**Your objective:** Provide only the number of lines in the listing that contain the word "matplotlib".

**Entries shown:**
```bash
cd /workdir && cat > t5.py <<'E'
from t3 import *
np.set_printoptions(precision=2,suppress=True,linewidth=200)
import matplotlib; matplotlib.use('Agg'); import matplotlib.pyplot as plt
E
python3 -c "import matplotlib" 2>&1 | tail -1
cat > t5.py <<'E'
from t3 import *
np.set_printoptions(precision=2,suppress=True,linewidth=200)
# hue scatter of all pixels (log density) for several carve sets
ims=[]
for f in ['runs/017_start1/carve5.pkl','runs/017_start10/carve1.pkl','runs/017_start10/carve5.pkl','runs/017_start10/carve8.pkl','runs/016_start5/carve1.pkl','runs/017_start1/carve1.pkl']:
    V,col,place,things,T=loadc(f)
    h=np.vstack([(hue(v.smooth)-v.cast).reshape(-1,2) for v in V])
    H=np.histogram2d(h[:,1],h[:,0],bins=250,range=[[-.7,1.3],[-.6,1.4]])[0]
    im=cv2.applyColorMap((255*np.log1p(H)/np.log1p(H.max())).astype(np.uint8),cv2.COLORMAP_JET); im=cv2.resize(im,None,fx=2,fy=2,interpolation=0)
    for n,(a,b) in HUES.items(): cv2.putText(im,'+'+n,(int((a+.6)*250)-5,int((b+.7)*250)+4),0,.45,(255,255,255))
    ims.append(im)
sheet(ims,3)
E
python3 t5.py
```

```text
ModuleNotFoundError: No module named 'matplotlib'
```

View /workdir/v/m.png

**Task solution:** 3